Recently, on an overnight vacation, I noticed the Hyatt I was staying at was listing king bed rooms at slightly higher price than for rooms that had two double beds. I wanted a king bed, but decided to lock in the cheapest room available anyways, knowing I could get an upgrade by simply asking the staff to change the room type. Sometimes the quickest and easiest way to get an upgrade is asking for a different number of beds in the room.
At the very least, it will enable travelers to lock in the lowest rate for a hotel room, since the hotel reception has full discretion to switch it up however they like when you check in.
(Always be extra, extra nice checking in.)
Here’s the quick script to use during check-in:
Hi! I didn’t realize that when I made the booking that I booked a room with two beds.1 Is it possible to get a room with one bed instead?
[For best efficacy, follow this up with a smile.]
For the record, this is going to work a lot better at major hotel chains like Hyatt or IHG where there is a lot of inventory (read: hotel rooms) available.
For solo travelers, most staff understand this is pretty much a no-brainer.

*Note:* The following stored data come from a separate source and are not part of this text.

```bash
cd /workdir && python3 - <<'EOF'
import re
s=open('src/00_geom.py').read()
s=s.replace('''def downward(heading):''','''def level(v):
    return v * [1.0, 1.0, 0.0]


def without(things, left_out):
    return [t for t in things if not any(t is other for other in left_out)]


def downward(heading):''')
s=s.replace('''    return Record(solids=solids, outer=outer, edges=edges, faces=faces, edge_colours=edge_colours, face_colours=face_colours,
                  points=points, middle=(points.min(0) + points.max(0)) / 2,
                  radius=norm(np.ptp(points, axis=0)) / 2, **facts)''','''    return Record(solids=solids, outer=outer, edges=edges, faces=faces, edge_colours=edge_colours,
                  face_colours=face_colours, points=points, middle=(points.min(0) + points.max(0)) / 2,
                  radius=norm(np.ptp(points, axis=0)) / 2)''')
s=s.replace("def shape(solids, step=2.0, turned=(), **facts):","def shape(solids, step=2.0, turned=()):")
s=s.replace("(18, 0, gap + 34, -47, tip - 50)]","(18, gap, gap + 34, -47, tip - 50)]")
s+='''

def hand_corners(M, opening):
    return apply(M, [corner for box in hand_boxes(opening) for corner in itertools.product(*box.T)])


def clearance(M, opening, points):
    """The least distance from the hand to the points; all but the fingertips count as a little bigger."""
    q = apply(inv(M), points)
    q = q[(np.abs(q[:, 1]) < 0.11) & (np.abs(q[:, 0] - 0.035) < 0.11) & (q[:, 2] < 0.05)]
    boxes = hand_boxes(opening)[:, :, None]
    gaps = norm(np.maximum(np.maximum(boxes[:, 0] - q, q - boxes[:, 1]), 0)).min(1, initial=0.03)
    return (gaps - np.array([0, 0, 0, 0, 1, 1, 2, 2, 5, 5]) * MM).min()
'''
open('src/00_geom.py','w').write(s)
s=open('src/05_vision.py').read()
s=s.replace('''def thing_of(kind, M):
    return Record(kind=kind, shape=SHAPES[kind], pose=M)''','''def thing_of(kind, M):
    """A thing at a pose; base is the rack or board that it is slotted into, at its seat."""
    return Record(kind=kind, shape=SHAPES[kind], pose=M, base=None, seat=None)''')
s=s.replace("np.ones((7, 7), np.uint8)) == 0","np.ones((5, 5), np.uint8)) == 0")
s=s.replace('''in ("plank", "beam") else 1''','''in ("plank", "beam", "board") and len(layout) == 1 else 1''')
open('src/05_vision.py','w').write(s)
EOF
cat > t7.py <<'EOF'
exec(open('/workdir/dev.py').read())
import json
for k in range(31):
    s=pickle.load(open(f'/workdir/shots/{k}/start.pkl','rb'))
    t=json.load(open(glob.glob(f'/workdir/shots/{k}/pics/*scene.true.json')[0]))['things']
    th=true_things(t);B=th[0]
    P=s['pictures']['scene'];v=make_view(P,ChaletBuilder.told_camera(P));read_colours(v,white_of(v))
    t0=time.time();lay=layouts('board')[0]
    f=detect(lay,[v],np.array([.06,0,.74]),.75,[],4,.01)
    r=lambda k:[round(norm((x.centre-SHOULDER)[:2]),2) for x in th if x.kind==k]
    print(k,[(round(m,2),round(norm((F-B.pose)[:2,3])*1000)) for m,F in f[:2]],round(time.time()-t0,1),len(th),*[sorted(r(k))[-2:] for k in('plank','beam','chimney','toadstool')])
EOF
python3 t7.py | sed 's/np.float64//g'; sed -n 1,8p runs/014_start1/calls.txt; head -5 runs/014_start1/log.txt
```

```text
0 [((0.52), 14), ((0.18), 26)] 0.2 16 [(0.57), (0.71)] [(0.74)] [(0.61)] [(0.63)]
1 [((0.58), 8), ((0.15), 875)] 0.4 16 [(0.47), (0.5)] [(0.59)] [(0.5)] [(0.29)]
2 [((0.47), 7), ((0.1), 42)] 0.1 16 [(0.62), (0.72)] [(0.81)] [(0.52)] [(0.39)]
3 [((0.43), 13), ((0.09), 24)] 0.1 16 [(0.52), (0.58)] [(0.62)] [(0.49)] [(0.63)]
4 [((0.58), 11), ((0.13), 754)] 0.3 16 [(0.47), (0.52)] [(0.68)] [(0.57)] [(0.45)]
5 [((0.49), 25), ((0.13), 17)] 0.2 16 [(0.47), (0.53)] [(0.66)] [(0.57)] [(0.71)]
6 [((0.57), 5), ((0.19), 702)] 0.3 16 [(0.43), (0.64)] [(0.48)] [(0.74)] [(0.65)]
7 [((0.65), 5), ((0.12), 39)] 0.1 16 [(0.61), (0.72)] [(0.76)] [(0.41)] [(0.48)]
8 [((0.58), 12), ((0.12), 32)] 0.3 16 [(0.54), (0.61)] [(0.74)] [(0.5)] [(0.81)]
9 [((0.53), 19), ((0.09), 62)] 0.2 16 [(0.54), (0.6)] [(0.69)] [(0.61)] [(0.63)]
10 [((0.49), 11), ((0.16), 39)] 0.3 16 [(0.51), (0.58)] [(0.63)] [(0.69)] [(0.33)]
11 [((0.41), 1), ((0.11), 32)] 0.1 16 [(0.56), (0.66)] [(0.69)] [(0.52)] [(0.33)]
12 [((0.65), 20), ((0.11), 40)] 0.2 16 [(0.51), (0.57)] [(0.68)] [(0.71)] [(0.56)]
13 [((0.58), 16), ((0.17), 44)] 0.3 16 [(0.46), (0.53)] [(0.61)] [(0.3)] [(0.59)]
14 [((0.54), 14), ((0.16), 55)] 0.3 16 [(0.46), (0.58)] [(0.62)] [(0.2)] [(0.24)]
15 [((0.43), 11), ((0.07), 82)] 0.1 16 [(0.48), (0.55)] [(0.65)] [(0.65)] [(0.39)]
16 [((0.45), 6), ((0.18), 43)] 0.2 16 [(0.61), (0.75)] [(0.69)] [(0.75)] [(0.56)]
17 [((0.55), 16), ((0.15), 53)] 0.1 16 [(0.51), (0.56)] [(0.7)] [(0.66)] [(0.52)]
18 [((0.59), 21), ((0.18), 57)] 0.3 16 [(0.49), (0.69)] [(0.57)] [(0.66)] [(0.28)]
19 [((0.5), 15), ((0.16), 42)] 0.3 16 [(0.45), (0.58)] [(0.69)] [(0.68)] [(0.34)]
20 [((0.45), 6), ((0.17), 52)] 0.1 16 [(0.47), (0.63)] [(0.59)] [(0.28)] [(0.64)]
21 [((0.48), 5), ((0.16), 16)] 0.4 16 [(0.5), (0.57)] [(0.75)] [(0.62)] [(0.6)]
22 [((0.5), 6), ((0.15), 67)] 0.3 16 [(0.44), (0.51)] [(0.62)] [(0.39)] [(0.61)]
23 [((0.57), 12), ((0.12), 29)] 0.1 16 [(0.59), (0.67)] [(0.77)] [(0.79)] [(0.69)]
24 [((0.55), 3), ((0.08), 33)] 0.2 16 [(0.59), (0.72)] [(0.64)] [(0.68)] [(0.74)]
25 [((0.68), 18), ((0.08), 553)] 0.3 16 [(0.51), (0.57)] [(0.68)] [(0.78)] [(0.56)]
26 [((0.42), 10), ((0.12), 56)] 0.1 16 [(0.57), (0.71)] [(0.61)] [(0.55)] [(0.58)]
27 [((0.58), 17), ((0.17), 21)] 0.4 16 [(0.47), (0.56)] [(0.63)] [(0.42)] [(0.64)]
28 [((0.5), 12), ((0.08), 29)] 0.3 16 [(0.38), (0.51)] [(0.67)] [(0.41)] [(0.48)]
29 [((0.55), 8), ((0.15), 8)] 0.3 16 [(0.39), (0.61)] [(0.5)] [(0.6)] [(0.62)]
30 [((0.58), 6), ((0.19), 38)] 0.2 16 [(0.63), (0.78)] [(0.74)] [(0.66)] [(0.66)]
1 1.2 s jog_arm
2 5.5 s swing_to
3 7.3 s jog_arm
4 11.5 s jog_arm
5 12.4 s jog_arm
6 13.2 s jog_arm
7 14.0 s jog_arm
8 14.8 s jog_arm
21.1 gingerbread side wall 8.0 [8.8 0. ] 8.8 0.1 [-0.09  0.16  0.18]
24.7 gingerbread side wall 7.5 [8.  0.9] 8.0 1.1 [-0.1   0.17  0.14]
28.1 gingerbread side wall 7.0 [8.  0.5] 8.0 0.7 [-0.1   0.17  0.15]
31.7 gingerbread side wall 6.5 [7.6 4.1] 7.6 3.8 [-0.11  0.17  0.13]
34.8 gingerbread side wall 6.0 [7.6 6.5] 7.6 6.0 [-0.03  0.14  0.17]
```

No single traveler needs two beds! For couples willing to take the risk, or sleep in separate beds, there’s still a high chance of it working since most people understand couples want to sleep together.
(Though, the second bed can always be used as a luggage rack. Many years ago, whenever an ex and I would run into this situation, we would assign one bed as the “clean bed,” the one we’d sleep in, and the other one as the “dirty bed,” the one dirty clothes got piled on. No, not like that. Thank you.)
End result? How about an Atrium View King room for you? In other words, a quick $20 in savings.